A recent study by the University of Oxford found that eliminating animal products can reduce a person’s food-related carbon footprint by 73 percent.
Our mind and emotions have to juggle a lot of balls when reading today's news: the war in Ukraine, the famine in Sudan, natural disasters from Australia to Japan, the pandemic’s latest variant, trafficking of drugs and women, the rising cost of oil and of living, prime minister Boris Johnson’s political antics, and, of course, such trivial goings-on as Kim Kardashian’s romantic dinners and Brooklyn Beckham’s wardrobe.
It’s a lot to process. But sometimes it seems that the big ball Greta Thunberg threw to us, the climate catastrophe one, is rolling away. And if we stop paying attention, it will soon roll out of reach.
Since the United Nations has stated that a global shift towards vegan eating is necessary to combat the worst effects of climate change, cutting out – or at least cutting down on – meat, eggs, and dairy is the one simple action every single person can take, right now, to help.
And if governments are serious about reducing human dependence on planet-polluting animal-derived foods, these should be heavily taxed, just like cigarettes, petrol, and diesel.
So how much do people need to cut down? A recent analysis of the food system’s impact on the environment found that massive reductions in meat, egg, and dairy consumption – including cutting back on beef by 90 percent and animal milk by 60 percent in Western countries – are essential to avoiding dangerous climate change.

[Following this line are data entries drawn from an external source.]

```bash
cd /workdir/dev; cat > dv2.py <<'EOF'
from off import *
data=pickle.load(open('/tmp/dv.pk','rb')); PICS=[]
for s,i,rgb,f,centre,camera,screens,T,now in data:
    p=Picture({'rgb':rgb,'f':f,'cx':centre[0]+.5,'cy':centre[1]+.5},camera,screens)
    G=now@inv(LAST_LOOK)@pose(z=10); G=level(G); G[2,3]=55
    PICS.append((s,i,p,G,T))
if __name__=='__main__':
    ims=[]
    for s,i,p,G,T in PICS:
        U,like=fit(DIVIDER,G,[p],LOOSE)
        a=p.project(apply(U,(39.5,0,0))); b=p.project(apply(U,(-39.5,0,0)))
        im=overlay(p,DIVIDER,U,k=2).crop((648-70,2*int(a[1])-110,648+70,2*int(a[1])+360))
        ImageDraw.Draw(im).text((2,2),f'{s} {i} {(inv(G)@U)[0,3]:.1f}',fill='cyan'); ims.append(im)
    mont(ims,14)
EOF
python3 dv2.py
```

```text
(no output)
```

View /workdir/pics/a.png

Globally, the average person will need to eat 75 percent less beef, 90 percent less pork, and half the number of eggs. In fact, meat production has such a devastating effect on all aspects of our environment that the Union of Concerned Scientists lists meat-eating as the second most serious environmental hazard facing the Earth.
Animal agriculture is unsustainable. When land is used to raise animals instead of crops, precious water and soil are lost, trees are cut down to clear areas for grazing or factory farm sheds, and untreated animal waste pollutes rivers and streams.
It’s 18 times more efficient to produce a plant-based chicken alternative than to raise flesh-and-blood chickens. Thankfully, there is an endless variety of healthy and eco- and animal-friendly vegetables, fruit, grain, and legumes.
A recent study by the University of Oxford found that eliminating animal products can reduce a person’s food-related carbon footprint by 73 percent, and if everyone went vegan, global farmland could be reduced by 75 percent. All this is in addition to the personal benefits to their health – reducing their risk of obesity, heart disease, and cancer.
The link between climate change and animal agriculture has been extensively documented, showing that at nearly every stage of meat, egg, and milk production, climate-changing gases are released into the atmosphere, potentially disrupting weather patterns and ecosystems.
Animal agriculture is responsible for nearly a fifth of human-induced greenhouse gas emissions, according to the UN.
We all have the power to change that and help protect the planet by reducing the amount of greenhouse gases that our diets contribute to climate change by up to 60 percent – simply by avoiding animal-derived foods.
With all the scrumptious vegan choices widely available at supermarkets and restaurants nationwide, there’s no reason to keep eating foods made with animal ingredients. It’s like throwing petrol on a blazing fire. PETA stands ready to provide anyone and everyone with resources, encouragement, and tips to make the switch to a vegan lifestyle.
Ingrid Newkirk is the founder of PETA.